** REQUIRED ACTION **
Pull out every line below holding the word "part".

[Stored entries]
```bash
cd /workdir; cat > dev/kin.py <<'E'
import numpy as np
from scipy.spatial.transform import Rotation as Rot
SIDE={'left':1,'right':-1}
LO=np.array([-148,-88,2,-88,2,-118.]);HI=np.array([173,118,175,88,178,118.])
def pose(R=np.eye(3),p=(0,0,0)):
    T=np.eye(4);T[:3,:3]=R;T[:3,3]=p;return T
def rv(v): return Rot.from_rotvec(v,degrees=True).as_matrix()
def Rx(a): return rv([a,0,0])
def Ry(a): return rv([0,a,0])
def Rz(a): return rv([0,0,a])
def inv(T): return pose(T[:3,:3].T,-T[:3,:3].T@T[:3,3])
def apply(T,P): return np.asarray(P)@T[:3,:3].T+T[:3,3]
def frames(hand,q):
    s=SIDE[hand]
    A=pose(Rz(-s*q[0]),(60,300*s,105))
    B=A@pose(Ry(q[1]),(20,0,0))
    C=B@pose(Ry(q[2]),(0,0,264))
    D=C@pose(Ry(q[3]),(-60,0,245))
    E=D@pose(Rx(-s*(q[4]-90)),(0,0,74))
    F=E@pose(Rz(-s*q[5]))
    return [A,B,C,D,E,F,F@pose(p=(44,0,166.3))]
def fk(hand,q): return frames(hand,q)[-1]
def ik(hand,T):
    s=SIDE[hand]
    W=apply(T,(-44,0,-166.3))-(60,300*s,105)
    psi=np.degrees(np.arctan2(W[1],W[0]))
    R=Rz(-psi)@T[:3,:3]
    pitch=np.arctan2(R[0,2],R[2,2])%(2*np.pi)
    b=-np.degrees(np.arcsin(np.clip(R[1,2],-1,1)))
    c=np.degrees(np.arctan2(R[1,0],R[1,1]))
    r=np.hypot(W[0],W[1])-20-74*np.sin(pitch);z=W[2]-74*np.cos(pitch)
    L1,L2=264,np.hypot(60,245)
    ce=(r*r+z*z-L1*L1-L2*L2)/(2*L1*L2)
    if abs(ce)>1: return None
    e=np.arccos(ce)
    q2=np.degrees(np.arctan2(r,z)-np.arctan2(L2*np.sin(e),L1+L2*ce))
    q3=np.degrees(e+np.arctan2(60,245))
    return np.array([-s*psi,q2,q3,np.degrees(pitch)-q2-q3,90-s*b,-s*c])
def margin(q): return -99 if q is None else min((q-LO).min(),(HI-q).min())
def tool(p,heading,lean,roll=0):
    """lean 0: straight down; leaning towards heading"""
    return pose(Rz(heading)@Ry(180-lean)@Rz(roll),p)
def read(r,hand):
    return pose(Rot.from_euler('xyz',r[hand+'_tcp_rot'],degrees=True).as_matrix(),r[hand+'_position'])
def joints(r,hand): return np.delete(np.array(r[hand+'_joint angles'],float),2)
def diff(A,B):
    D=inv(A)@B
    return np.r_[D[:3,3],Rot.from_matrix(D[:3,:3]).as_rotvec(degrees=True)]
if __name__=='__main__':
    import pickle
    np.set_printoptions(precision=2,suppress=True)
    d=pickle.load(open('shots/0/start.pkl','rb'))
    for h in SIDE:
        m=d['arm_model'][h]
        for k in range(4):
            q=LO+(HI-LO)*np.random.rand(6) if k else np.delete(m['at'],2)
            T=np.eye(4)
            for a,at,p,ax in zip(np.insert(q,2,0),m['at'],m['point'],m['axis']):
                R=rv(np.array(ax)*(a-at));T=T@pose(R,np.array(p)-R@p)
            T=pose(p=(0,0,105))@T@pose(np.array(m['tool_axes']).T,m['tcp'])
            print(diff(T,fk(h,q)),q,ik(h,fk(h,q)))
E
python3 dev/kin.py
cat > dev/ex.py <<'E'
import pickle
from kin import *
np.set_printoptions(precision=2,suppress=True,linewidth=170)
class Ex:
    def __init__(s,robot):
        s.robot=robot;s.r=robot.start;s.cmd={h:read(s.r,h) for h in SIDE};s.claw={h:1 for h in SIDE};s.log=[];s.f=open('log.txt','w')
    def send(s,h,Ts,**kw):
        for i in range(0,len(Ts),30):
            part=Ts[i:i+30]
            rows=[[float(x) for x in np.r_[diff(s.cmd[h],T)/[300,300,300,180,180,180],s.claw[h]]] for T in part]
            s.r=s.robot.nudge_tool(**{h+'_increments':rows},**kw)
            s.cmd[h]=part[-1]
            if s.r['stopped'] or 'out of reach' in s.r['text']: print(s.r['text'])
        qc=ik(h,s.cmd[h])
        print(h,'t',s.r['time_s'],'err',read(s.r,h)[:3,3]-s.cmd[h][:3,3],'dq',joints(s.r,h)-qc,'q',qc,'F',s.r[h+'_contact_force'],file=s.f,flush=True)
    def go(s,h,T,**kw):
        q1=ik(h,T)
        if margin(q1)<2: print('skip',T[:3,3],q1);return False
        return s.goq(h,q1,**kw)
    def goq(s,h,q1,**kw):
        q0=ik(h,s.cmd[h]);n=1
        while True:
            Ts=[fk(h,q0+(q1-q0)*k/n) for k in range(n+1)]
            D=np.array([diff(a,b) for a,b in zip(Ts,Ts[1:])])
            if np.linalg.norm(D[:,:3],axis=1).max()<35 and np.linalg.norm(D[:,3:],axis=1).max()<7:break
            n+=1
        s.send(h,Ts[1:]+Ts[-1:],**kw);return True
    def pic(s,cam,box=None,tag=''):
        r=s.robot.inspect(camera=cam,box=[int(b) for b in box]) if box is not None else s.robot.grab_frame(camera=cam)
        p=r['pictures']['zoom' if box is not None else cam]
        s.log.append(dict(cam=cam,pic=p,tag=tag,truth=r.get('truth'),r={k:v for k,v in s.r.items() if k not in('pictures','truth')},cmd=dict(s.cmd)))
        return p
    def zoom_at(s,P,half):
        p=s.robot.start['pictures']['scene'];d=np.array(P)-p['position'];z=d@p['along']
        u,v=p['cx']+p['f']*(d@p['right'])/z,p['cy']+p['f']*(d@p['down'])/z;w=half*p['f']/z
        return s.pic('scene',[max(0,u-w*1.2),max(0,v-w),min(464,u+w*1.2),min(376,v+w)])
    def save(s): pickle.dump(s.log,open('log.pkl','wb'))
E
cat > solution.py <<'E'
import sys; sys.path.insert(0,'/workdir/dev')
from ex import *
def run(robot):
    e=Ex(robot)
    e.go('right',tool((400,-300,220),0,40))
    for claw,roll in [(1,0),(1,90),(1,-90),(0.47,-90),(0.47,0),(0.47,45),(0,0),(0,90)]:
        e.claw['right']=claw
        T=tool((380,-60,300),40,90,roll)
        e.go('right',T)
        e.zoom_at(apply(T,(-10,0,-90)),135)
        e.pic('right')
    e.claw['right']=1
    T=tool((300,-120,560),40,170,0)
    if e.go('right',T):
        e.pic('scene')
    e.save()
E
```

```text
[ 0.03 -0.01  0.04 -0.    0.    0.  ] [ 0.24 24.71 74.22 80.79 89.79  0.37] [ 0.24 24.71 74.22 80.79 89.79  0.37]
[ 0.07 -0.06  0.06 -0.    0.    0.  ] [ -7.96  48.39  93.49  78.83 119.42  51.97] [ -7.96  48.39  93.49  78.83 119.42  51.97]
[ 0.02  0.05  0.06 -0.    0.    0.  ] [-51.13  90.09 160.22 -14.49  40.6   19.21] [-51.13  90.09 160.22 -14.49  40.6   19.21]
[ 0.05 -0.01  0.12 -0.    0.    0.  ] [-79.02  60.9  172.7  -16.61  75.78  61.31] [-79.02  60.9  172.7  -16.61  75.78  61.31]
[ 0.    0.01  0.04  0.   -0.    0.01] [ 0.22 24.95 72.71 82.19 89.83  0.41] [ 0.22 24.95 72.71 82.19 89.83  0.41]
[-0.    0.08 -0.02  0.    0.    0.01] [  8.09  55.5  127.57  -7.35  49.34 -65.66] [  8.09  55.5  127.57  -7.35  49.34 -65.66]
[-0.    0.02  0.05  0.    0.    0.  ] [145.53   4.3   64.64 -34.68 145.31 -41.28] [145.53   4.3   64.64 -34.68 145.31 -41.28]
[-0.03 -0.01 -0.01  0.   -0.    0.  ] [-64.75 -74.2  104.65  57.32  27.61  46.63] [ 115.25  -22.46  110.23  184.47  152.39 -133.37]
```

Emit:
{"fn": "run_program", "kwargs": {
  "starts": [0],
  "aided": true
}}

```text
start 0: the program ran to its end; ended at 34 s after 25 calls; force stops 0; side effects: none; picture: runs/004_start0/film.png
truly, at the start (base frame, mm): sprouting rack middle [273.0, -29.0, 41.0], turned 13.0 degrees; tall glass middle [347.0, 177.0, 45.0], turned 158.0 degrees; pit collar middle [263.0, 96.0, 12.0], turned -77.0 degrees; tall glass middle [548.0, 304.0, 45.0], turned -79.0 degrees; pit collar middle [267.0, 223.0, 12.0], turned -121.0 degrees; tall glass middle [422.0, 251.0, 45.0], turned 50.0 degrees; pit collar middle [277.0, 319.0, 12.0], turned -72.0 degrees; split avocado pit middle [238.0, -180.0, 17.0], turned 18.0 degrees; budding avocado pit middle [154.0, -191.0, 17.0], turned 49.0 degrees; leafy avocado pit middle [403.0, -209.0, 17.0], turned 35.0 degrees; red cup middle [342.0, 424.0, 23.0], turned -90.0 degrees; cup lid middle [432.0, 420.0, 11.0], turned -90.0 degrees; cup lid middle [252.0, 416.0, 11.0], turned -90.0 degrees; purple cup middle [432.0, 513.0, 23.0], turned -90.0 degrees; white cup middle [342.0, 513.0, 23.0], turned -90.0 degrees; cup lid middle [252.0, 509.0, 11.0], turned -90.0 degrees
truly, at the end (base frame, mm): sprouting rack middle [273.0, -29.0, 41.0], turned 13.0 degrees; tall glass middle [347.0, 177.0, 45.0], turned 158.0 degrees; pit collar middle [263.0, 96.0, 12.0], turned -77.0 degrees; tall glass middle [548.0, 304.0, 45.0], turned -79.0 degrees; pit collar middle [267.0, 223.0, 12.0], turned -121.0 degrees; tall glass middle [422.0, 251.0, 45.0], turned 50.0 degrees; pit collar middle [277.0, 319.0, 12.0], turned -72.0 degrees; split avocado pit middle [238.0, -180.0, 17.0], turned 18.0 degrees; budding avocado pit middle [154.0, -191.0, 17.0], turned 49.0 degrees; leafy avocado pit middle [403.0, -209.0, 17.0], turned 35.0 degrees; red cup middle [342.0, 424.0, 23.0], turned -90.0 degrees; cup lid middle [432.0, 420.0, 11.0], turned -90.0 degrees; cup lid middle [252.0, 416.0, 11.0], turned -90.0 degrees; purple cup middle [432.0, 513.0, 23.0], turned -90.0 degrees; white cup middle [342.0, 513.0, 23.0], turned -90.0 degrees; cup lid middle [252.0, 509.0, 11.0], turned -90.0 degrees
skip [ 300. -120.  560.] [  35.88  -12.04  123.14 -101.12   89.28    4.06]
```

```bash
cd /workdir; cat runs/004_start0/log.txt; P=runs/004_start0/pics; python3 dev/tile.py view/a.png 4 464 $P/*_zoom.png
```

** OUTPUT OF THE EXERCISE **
            part=Ts[i:i+30]
            rows=[[float(x) for x in np.r_[diff(s.cmd[h],T)/[300,300,300,180,180,180],s.claw[h]]] for T in part]
            s.cmd[h]=part[-1]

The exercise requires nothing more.